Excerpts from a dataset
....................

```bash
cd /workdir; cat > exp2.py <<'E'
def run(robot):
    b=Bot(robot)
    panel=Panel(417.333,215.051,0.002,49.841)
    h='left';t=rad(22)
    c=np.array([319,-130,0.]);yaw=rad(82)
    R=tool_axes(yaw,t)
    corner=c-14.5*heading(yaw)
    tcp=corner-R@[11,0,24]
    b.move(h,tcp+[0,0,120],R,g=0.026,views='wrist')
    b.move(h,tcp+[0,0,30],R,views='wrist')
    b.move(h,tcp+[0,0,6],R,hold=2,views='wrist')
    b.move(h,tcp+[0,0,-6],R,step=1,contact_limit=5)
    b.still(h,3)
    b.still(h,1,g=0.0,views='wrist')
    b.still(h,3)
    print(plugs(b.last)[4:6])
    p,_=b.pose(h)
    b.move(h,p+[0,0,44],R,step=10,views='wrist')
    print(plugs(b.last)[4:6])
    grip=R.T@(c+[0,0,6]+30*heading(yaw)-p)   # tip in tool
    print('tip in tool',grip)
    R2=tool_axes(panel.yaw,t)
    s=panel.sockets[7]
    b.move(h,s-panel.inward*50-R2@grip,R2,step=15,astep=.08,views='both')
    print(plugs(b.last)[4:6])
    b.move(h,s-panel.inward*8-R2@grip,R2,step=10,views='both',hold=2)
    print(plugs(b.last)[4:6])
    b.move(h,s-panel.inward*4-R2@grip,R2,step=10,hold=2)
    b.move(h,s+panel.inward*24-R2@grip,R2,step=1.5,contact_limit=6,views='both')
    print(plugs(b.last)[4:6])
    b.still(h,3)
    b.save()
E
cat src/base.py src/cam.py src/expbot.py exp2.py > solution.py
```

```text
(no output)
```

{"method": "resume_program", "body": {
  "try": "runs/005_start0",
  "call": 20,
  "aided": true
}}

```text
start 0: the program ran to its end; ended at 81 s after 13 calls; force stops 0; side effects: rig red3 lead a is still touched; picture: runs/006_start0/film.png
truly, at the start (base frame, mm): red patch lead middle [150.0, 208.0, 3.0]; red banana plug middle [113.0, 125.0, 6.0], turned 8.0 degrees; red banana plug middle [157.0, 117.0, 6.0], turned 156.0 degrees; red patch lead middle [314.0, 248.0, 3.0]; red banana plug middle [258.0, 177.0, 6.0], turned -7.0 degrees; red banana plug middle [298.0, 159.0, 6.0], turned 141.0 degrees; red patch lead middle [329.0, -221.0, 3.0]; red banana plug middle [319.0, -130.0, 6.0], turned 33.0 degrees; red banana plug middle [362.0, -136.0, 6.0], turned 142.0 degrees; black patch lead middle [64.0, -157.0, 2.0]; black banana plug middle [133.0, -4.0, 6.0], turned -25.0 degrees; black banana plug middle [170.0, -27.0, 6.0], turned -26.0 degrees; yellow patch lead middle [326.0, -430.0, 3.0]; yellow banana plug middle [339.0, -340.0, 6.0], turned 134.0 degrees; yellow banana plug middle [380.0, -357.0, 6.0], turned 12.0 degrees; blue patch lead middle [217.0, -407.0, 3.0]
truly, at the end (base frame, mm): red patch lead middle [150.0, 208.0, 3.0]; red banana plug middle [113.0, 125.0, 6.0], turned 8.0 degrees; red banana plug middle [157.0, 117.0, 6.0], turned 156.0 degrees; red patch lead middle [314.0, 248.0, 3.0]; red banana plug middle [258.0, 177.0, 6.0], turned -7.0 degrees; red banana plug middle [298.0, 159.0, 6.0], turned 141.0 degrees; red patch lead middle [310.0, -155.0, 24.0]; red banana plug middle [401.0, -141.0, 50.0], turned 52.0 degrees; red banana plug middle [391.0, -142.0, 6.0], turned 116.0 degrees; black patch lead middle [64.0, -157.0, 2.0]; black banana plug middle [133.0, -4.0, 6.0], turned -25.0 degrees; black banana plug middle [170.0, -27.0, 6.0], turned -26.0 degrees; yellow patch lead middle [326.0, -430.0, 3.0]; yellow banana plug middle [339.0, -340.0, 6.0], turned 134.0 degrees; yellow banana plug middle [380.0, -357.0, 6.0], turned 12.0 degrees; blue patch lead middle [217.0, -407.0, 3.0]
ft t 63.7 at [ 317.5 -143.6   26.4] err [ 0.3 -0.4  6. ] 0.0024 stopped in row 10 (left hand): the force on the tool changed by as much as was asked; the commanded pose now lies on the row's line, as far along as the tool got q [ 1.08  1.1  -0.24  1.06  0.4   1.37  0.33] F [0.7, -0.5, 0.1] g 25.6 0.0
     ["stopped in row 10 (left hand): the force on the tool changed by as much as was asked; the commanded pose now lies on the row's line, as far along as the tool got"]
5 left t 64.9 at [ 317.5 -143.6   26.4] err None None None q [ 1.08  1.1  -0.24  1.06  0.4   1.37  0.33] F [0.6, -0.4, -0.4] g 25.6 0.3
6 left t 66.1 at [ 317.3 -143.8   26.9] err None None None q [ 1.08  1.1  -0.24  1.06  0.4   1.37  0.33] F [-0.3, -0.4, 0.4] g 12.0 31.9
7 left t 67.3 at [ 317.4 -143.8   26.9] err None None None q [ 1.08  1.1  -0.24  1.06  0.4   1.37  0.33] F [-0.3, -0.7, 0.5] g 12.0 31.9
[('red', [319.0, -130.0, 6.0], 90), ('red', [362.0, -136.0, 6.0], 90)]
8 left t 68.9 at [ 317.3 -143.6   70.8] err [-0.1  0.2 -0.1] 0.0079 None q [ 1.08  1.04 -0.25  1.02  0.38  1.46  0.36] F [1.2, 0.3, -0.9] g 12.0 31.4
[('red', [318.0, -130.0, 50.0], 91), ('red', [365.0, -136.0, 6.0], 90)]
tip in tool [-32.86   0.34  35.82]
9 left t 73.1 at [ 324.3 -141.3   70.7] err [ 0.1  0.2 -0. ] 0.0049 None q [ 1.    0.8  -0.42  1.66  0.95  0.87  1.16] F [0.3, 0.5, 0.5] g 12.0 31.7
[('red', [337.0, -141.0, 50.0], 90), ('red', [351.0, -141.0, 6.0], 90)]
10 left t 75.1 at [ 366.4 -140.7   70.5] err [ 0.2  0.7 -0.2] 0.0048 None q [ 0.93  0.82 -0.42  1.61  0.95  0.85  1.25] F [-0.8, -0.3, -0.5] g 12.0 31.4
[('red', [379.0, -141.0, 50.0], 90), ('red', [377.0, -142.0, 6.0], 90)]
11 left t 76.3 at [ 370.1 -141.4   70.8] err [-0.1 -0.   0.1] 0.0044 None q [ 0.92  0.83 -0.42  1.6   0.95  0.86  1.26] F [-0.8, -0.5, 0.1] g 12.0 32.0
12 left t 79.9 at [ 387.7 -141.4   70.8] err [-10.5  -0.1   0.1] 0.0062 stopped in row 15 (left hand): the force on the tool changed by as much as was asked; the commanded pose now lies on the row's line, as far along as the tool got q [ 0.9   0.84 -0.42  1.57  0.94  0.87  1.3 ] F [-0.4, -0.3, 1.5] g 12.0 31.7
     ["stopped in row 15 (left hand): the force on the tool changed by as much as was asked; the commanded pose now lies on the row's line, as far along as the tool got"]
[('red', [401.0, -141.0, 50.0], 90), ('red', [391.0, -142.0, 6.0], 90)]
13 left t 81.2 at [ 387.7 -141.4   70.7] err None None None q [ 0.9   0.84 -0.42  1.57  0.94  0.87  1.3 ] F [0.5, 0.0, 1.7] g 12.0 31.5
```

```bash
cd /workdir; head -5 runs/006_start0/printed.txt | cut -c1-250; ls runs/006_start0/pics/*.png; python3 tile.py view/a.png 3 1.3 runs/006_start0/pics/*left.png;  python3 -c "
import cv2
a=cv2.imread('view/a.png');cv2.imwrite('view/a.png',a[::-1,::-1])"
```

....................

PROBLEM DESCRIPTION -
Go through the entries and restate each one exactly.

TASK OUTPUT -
```bash
cd /workdir; cat > exp2.py <<'E'
def run(robot):
    b=Bot(robot)
    panel=Panel(417.333,215.051,0.002,49.841)
    h='left';t=rad(22)
    c=np.array([319,-130,0.]);yaw=rad(82)
    R=tool_axes(yaw,t)
    corner=c-14.5*heading(yaw)
    tcp=corner-R@[11,0,24]
    b.move(h,tcp+[0,0,120],R,g=0.026,views='wrist')
    b.move(h,tcp+[0,0,30],R,views='wrist')
    b.move(h,tcp+[0,0,6],R,hold=2,views='wrist')
    b.move(h,tcp+[0,0,-6],R,step=1,contact_limit=5)
    b.still(h,3)
    b.still(h,1,g=0.0,views='wrist')
    b.still(h,3)
    print(plugs(b.last)[4:6])
    p,_=b.pose(h)
    b.move(h,p+[0,0,44],R,step=10,views='wrist')
    print(plugs(b.last)[4:6])
    grip=R.T@(c+[0,0,6]+30*heading(yaw)-p)   # tip in tool
    print('tip in tool',grip)
    R2=tool_axes(panel.yaw,t)
    s=panel.sockets[7]
    b.move(h,s-panel.inward*50-R2@grip,R2,step=15,astep=.08,views='both')
    print(plugs(b.last)[4:6])
    b.move(h,s-panel.inward*8-R2@grip,R2,step=10,views='both',hold=2)
    print(plugs(b.last)[4:6])
    b.move(h,s-panel.inward*4-R2@grip,R2,step=10,hold=2)
    b.move(h,s+panel.inward*24-R2@grip,R2,step=1.5,contact_limit=6,views='both')
    print(plugs(b.last)[4:6])
    b.still(h,3)
    b.save()
E
cat src/base.py src/cam.py src/expbot.py exp2.py > solution.py
```

```text
(no output)
```

{"method": "resume_program", "body": {
  "try": "runs/005_start0",
  "call": 20,
  "aided": true
}}

```text
start 0: the program ran to its end; ended at 81 s after 13 calls; force stops 0; side effects: rig red3 lead a is still touched; picture: runs/006_start0/film.png
truly, at the start (base frame, mm): red patch lead middle [150.0, 208.0, 3.0]; red banana plug middle [113.0, 125.0, 6.0], turned 8.0 degrees; red banana plug middle [157.0, 117.0, 6.0], turned 156.0 degrees; red patch lead middle [314.0, 248.0, 3.0]; red banana plug middle [258.0, 177.0, 6.0], turned -7.0 degrees; red banana plug middle [298.0, 159.0, 6.0], turned 141.0 degrees; red patch lead middle [329.0, -221.0, 3.0]; red banana plug middle [319.0, -130.0, 6.0], turned 33.0 degrees; red banana plug middle [362.0, -136.0, 6.0], turned 142.0 degrees; black patch lead middle [64.0, -157.0, 2.0]; black banana plug middle [133.0, -4.0, 6.0], turned -25.0 degrees; black banana plug middle [170.0, -27.0, 6.0], turned -26.0 degrees; yellow patch lead middle [326.0, -430.0, 3.0]; yellow banana plug middle [339.0, -340.0, 6.0], turned 134.0 degrees; yellow banana plug middle [380.0, -357.0, 6.0], turned 12.0 degrees; blue patch lead middle [217.0, -407.0, 3.0]
truly, at the end (base frame, mm): red patch lead middle [150.0, 208.0, 3.0]; red banana plug middle [113.0, 125.0, 6.0], turned 8.0 degrees; red banana plug middle [157.0, 117.0, 6.0], turned 156.0 degrees; red patch lead middle [314.0, 248.0, 3.0]; red banana plug middle [258.0, 177.0, 6.0], turned -7.0 degrees; red banana plug middle [298.0, 159.0, 6.0], turned 141.0 degrees; red patch lead middle [310.0, -155.0, 24.0]; red banana plug middle [401.0, -141.0, 50.0], turned 52.0 degrees; red banana plug middle [391.0, -142.0, 6.0], turned 116.0 degrees; black patch lead middle [64.0, -157.0, 2.0]; black banana plug middle [133.0, -4.0, 6.0], turned -25.0 degrees; black banana plug middle [170.0, -27.0, 6.0], turned -26.0 degrees; yellow patch lead middle [326.0, -430.0, 3.0]; yellow banana plug middle [339.0, -340.0, 6.0], turned 134.0 degrees; yellow banana plug middle [380.0, -357.0, 6.0], turned 12.0 degrees; blue patch lead middle [217.0, -407.0, 3.0]
ft t 63.7 at [ 317.5 -143.6   26.4] err [ 0.3 -0.4  6. ] 0.0024 stopped in row 10 (left hand): the force on the tool changed by as much as was asked; the commanded pose now lies on the row's line, as far along as the tool got q [ 1.08  1.1  -0.24  1.06  0.4   1.37  0.33] F [0.7, -0.5, 0.1] g 25.6 0.0
     ["stopped in row 10 (left hand): the force on the tool changed by as much as was asked; the commanded pose now lies on the row's line, as far along as the tool got"]
5 left t 64.9 at [ 317.5 -143.6   26.4] err None None None q [ 1.08  1.1  -0.24  1.06  0.4   1.37  0.33] F [0.6, -0.4, -0.4] g 25.6 0.3
6 left t 66.1 at [ 317.3 -143.8   26.9] err None None None q [ 1.08  1.1  -0.24  1.06  0.4   1.37  0.33] F [-0.3, -0.4, 0.4] g 12.0 31.9
7 left t 67.3 at [ 317.4 -143.8   26.9] err None None None q [ 1.08  1.1  -0.24  1.06  0.4   1.37  0.33] F [-0.3, -0.7, 0.5] g 12.0 31.9
[('red', [319.0, -130.0, 6.0], 90), ('red', [362.0, -136.0, 6.0], 90)]
8 left t 68.9 at [ 317.3 -143.6   70.8] err [-0.1  0.2 -0.1] 0.0079 None q [ 1.08  1.04 -0.25  1.02  0.38  1.46  0.36] F [1.2, 0.3, -0.9] g 12.0 31.4
[('red', [318.0, -130.0, 50.0], 91), ('red', [365.0, -136.0, 6.0], 90)]
tip in tool [-32.86   0.34  35.82]
9 left t 73.1 at [ 324.3 -141.3   70.7] err [ 0.1  0.2 -0. ] 0.0049 None q [ 1.    0.8  -0.42  1.66  0.95  0.87  1.16] F [0.3, 0.5, 0.5] g 12.0 31.7
[('red', [337.0, -141.0, 50.0], 90), ('red', [351.0, -141.0, 6.0], 90)]
10 left t 75.1 at [ 366.4 -140.7   70.5] err [ 0.2  0.7 -0.2] 0.0048 None q [ 0.93  0.82 -0.42  1.61  0.95  0.85  1.25] F [-0.8, -0.3, -0.5] g 12.0 31.4
[('red', [379.0, -141.0, 50.0], 90), ('red', [377.0, -142.0, 6.0], 90)]
11 left t 76.3 at [ 370.1 -141.4   70.8] err [-0.1 -0.   0.1] 0.0044 None q [ 0.92  0.83 -0.42  1.6   0.95  0.86  1.26] F [-0.8, -0.5, 0.1] g 12.0 32.0
12 left t 79.9 at [ 387.7 -141.4   70.8] err [-10.5  -0.1   0.1] 0.0062 stopped in row 15 (left hand): the force on the tool changed by as much as was asked; the commanded pose now lies on the row's line, as far along as the tool got q [ 0.9   0.84 -0.42  1.57  0.94  0.87  1.3 ] F [-0.4, -0.3, 1.5] g 12.0 31.7
     ["stopped in row 15 (left hand): the force on the tool changed by as much as was asked; the commanded pose now lies on the row's line, as far along as the tool got"]
[('red', [401.0, -141.0, 50.0], 90), ('red', [391.0, -142.0, 6.0], 90)]
13 left t 81.2 at [ 387.7 -141.4   70.7] err None None None q [ 0.9   0.84 -0.42  1.57  0.94  0.87  1.3 ] F [0.5, 0.0, 1.7] g 12.0 31.5
```

```bash
cd /workdir; head -5 runs/006_start0/printed.txt | cut -c1-250; ls runs/006_start0/pics/*.png; python3 tile.py view/a.png 3 1.3 runs/006_start0/pics/*left.png;  python3 -c "
import cv2
a=cv2.imread('view/a.png');cv2.imwrite('view/a.png',a[::-1,::-1])"
```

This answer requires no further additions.